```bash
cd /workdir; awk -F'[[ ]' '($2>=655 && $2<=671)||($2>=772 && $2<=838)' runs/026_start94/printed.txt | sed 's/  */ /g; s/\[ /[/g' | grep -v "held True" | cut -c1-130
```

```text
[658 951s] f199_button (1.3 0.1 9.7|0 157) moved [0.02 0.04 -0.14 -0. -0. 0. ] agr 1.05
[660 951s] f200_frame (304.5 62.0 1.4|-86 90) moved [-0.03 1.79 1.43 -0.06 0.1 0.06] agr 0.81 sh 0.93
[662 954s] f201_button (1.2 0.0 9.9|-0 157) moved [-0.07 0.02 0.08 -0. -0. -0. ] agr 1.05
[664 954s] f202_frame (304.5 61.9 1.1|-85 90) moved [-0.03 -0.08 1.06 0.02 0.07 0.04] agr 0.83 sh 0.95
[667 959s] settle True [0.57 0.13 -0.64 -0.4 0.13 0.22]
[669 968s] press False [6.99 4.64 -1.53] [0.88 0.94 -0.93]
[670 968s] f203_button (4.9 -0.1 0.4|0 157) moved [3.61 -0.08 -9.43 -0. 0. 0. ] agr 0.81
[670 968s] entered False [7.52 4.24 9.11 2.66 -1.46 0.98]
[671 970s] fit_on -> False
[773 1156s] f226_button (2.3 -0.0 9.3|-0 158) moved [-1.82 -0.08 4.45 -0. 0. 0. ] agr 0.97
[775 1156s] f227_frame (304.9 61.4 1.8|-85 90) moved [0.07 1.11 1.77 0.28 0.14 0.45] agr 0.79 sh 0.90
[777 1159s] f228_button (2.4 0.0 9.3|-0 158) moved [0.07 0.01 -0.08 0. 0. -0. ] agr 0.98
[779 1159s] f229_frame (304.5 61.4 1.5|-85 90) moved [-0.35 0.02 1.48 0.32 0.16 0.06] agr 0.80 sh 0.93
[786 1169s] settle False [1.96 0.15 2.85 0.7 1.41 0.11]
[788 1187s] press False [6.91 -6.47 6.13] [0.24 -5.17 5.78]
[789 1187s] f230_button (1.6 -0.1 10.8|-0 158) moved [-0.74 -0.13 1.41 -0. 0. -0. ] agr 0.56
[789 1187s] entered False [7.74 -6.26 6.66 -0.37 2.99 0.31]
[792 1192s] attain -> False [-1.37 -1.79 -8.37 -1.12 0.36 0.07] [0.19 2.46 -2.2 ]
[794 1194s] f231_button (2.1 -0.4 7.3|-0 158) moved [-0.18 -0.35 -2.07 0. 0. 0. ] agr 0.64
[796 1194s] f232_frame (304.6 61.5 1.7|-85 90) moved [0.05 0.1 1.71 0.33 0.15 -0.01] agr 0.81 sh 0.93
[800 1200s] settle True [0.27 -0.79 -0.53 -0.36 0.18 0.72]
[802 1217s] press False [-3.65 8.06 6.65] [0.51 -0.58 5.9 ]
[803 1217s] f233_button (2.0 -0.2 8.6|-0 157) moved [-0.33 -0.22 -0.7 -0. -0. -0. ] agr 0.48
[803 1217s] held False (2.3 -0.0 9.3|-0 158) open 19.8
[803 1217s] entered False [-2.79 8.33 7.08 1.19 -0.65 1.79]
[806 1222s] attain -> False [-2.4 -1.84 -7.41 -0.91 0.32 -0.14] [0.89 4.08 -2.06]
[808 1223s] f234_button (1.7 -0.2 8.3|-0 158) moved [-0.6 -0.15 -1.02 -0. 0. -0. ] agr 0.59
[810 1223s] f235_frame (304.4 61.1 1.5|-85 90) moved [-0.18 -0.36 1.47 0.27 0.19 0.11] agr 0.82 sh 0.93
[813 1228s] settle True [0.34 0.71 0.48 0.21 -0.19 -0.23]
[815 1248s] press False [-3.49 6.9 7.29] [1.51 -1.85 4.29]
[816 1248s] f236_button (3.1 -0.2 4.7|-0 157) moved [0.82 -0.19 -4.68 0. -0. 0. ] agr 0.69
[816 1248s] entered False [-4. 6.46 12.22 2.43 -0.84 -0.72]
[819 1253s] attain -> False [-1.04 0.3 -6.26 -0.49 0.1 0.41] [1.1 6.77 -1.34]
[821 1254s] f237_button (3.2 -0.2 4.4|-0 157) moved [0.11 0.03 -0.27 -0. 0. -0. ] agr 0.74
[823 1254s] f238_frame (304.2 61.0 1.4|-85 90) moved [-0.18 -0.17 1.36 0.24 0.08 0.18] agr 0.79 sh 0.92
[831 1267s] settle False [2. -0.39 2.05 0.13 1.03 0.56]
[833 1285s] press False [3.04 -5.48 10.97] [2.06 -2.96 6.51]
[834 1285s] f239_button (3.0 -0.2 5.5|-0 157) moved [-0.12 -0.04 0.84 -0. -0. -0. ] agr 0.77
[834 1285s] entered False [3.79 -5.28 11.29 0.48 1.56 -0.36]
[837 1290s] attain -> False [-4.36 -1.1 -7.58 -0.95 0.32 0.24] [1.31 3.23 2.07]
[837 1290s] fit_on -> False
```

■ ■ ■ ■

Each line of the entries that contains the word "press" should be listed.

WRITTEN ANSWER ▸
[669 968s] press False [6.99 4.64 -1.53] [0.88 0.94 -0.93]
[788 1187s] press False [6.91 -6.47 6.13] [0.24 -5.17 5.78]
[802 1217s] press False [-3.65 8.06 6.65] [0.51 -0.58 5.9 ]
[815 1248s] press False [-3.49 6.9 7.29] [1.51 -1.85 4.29]
[833 1285s] press False [3.04 -5.48 10.97] [2.06 -2.96 6.51]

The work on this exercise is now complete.